Inhibitory action of ptilomycalin A-mimic on catecholamine secretion evoked by acetylcholine from cultured bovine adrenal chromaffin cells

• Published in: Japanese Journal of Pharmacology Vol. 82; no. suppl.1; p. 125
• Main Authors: Azuma, Mami, Suzaki, Yuki, Fujimoto, Mariko, Ichimaru, Katsuhiko, Umeda, Takabumi, Kujime, Toshihide, Houchi, Hitoshi, Tamaki, Toshiaki, Minakuchi, Kazuo
• Format: Journal Article
• Language: English; Japanese
• Published: The Japanese Pharmacological Society 2000
• ISSN: 0021-5198
• DOI: 10.1016/S0021-5198(19)47963-8

Ptilomycalin A, an ATPase modulater, was isolated from the marine sponge Plilocaulis spiculfer. Ptilomycalin Amimic (PA-M) is a novel product which is synthesized on the model of ptilomycalin A. The effect of PA-M, the pharmacological function is unknown, on catecholamine secretion from bovine adrenal chromaffin cells was examined. PA-M inhibited catecholamine secretion stimulated by 10^-4 M acetylcholine. This inhibitory action of PA-M (10^-8 M-10^-5 M) was dose-dependent manner.
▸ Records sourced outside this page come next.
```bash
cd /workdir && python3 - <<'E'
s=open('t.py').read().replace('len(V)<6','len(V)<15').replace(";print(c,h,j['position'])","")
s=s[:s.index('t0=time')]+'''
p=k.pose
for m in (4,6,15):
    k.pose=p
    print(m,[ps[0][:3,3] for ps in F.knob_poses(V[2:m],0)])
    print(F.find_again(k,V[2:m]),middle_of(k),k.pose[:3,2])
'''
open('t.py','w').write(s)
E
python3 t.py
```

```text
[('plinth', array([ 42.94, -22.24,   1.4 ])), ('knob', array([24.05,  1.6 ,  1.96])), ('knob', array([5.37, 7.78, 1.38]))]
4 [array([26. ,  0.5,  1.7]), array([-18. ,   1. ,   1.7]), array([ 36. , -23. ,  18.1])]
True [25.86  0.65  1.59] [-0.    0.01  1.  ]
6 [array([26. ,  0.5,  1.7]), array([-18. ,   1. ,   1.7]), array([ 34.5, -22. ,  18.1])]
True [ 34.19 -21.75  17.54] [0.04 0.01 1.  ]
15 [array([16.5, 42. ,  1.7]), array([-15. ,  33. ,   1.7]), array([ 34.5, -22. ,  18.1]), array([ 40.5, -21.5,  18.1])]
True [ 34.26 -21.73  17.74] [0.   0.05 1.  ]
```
At the presense of 3X10^-7 PA-M, the catecholamine secretion stimulated by increasing acetylcholine up to 10^-3 M was not observed the maximal level without PA-M. 10^-5 M PA-M suppressed both the increase in intracellular free Ca^2+ level and the influx of ^^45 Ca^2+ induced by 10^-4 M acetyicholine. The PA-M-induced suppression was not observed in the action evoked by extracellular 56mM K^+ . It is indicated that PA-M suppressed the Ca^2+ influx related with the acetylcholine receptor and inhibited the following catecholamine secretion. These results indicate that PA-M may modulate stimulus-secretion coupling in adrenal medulla.